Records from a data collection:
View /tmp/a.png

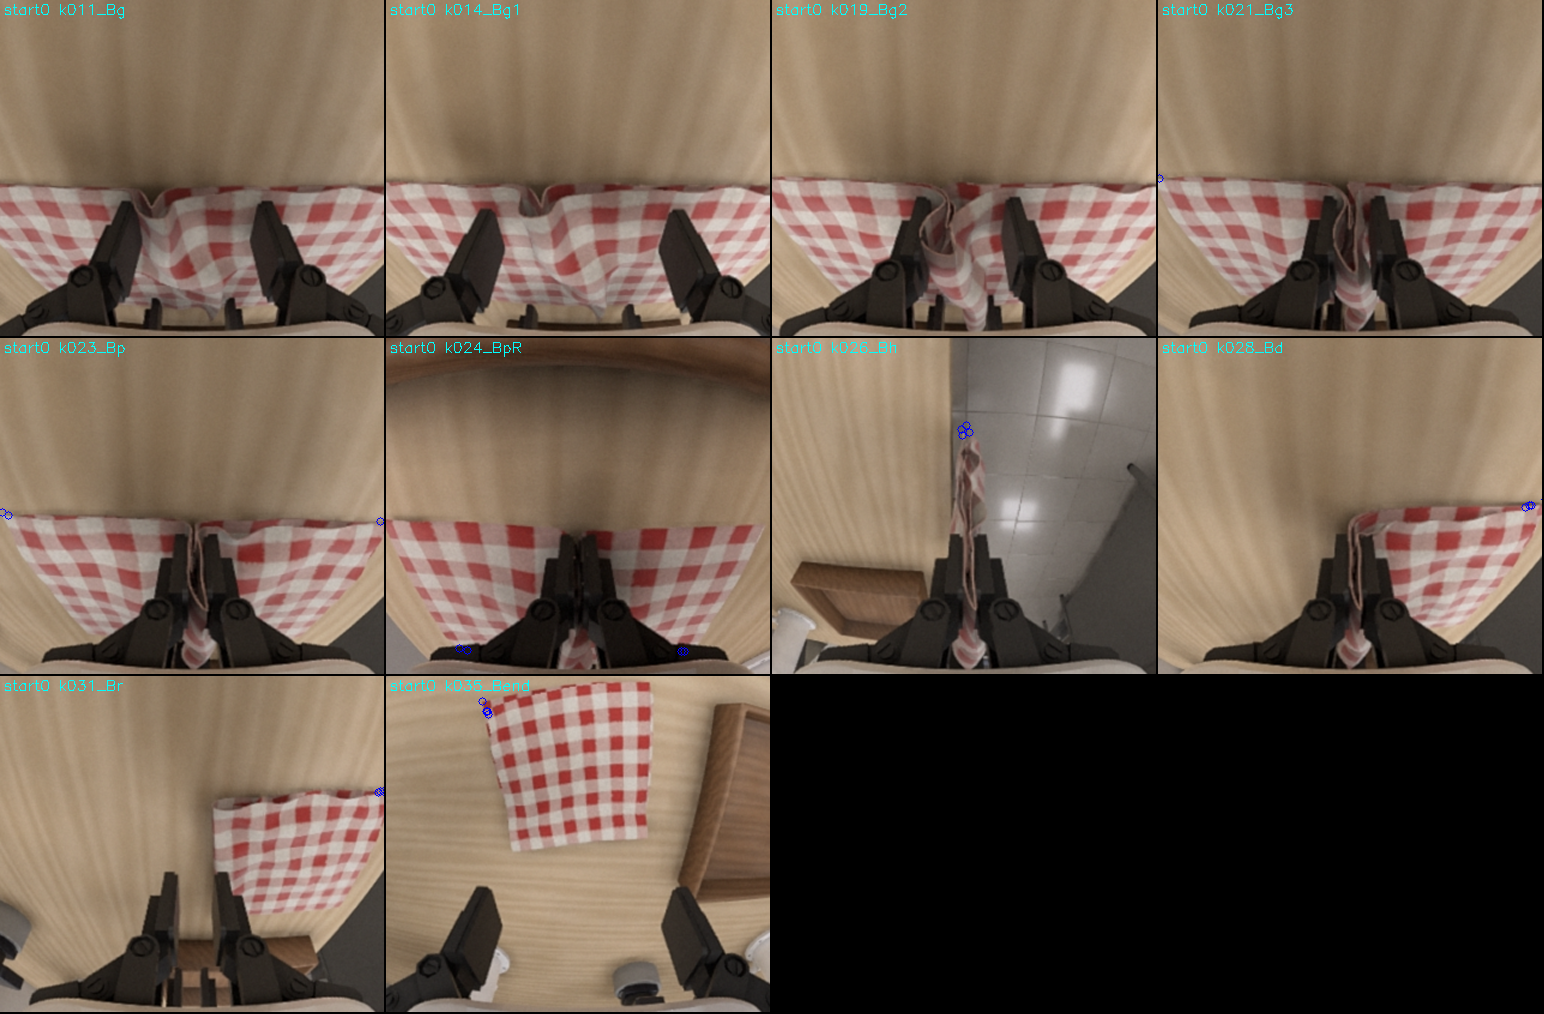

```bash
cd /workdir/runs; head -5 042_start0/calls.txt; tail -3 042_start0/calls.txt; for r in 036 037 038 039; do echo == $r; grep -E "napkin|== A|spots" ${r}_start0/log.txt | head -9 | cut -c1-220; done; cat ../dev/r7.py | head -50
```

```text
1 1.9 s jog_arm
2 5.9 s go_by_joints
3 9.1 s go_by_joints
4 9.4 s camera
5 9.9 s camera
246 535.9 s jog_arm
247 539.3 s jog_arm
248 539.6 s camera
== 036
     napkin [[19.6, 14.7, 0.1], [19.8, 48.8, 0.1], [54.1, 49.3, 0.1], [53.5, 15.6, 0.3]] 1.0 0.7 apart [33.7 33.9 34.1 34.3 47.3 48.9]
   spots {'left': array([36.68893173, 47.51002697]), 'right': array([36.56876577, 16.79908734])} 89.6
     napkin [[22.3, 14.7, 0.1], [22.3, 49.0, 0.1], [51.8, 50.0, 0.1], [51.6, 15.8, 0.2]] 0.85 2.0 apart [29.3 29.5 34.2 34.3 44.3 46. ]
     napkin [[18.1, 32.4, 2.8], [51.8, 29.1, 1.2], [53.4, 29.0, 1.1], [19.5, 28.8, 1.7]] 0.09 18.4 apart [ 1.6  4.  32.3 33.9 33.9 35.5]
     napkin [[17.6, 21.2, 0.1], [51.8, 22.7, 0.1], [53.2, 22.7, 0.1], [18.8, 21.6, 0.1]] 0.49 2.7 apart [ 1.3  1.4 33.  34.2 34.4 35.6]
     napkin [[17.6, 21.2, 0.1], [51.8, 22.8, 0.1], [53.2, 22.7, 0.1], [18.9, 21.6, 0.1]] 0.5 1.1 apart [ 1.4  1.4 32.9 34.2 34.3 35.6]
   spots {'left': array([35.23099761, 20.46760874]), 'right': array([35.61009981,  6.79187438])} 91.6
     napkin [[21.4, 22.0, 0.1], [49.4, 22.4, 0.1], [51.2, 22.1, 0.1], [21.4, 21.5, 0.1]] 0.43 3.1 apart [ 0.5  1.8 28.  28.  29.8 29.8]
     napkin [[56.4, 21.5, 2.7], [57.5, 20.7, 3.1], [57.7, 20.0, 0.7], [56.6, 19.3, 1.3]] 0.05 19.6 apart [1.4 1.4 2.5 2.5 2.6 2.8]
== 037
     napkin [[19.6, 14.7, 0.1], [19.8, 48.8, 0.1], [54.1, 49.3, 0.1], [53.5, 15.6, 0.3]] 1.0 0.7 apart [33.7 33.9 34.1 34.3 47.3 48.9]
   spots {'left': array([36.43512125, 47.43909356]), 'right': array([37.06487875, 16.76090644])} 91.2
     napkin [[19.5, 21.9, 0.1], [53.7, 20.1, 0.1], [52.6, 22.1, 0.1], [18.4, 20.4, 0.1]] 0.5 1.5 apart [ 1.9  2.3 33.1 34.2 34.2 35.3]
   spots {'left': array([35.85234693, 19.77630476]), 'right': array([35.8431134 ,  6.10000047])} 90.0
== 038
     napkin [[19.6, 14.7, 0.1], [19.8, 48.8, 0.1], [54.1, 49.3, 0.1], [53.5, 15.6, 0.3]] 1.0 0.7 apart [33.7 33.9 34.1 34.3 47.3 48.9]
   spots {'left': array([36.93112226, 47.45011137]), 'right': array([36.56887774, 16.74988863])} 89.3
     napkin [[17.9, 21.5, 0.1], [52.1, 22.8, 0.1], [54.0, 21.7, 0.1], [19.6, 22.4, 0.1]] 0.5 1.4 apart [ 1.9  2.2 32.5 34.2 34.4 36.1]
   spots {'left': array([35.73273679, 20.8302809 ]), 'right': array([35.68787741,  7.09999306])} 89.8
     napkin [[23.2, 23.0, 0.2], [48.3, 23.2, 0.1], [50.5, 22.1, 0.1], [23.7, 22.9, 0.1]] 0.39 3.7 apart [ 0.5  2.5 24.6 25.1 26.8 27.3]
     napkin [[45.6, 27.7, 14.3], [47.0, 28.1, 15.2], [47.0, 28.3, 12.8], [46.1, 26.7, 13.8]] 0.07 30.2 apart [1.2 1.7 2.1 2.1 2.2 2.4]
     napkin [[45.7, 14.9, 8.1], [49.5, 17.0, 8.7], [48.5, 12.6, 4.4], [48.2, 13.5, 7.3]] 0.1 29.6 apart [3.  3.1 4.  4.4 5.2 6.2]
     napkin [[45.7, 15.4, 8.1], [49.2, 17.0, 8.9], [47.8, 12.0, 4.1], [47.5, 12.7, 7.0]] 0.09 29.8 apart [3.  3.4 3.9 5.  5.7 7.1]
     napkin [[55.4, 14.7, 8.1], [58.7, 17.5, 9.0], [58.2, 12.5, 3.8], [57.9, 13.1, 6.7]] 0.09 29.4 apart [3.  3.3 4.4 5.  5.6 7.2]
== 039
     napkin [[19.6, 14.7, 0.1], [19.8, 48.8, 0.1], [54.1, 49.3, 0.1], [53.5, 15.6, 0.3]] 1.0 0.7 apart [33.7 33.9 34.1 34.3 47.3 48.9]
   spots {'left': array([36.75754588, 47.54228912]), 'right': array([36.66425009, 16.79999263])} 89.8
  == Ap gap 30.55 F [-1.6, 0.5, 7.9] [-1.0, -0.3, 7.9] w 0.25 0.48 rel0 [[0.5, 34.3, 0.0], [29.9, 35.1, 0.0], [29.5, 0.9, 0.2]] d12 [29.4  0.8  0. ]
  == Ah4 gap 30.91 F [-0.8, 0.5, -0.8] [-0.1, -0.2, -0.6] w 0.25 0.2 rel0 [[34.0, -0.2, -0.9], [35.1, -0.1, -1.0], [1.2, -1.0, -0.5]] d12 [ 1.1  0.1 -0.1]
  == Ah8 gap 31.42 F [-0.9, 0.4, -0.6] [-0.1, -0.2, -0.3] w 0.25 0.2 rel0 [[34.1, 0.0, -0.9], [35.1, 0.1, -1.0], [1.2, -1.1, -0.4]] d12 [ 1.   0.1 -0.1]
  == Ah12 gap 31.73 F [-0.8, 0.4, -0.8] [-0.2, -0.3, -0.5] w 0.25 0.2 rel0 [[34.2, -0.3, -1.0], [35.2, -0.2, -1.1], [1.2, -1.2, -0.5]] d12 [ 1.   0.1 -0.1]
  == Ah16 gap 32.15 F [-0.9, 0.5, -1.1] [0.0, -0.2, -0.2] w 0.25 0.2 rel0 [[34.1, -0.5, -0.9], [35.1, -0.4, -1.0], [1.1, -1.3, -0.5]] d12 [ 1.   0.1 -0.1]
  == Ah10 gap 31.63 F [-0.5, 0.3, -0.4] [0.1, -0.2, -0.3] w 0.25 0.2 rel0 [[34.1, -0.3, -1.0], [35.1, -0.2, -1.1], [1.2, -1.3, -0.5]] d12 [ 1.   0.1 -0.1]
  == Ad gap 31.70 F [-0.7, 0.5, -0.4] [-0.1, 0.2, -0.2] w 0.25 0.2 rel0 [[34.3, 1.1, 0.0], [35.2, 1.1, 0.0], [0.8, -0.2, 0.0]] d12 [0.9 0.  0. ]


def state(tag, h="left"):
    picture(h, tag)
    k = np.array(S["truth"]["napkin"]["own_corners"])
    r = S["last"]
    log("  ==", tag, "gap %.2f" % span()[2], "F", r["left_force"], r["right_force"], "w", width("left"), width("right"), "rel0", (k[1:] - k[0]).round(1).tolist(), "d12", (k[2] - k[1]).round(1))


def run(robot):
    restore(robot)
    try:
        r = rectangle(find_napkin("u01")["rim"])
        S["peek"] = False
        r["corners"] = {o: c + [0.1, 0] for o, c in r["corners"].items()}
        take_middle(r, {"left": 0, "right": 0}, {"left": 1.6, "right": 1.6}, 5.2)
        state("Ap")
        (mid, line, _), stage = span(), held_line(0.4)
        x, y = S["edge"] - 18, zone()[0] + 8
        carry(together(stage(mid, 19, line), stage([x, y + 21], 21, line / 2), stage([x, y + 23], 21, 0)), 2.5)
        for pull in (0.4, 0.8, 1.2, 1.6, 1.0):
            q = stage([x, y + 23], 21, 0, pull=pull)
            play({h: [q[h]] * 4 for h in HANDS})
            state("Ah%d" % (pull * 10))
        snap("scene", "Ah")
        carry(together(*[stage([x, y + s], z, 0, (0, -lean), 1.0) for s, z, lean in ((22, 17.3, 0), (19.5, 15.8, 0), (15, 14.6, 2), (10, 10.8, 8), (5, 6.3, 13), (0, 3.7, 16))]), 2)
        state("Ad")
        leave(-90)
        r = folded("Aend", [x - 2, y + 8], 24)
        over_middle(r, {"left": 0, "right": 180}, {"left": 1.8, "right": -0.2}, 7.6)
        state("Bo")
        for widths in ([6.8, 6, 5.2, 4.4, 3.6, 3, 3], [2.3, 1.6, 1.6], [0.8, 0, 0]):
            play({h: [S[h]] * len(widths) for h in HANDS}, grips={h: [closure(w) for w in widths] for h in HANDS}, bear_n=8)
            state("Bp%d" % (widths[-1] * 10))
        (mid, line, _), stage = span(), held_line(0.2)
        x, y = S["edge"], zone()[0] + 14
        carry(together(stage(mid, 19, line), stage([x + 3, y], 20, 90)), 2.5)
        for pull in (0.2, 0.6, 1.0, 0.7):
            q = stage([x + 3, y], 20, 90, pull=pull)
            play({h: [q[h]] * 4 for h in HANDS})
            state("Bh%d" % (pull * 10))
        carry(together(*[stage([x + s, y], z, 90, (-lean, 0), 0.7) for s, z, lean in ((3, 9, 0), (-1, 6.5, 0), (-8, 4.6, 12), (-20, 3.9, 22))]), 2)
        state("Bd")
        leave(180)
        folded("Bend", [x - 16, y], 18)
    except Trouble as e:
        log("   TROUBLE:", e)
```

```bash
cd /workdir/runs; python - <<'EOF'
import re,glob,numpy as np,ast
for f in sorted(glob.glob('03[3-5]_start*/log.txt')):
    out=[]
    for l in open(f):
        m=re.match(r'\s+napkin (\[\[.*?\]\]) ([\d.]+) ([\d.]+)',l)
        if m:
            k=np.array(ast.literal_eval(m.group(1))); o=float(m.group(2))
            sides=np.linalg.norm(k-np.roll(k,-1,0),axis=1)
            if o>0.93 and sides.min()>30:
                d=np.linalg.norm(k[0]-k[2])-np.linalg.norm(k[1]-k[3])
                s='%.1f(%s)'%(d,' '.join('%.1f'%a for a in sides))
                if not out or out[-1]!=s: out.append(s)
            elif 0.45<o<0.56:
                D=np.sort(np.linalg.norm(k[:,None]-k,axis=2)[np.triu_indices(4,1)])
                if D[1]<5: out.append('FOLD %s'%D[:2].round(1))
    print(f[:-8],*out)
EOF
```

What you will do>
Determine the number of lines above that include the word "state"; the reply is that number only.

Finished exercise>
8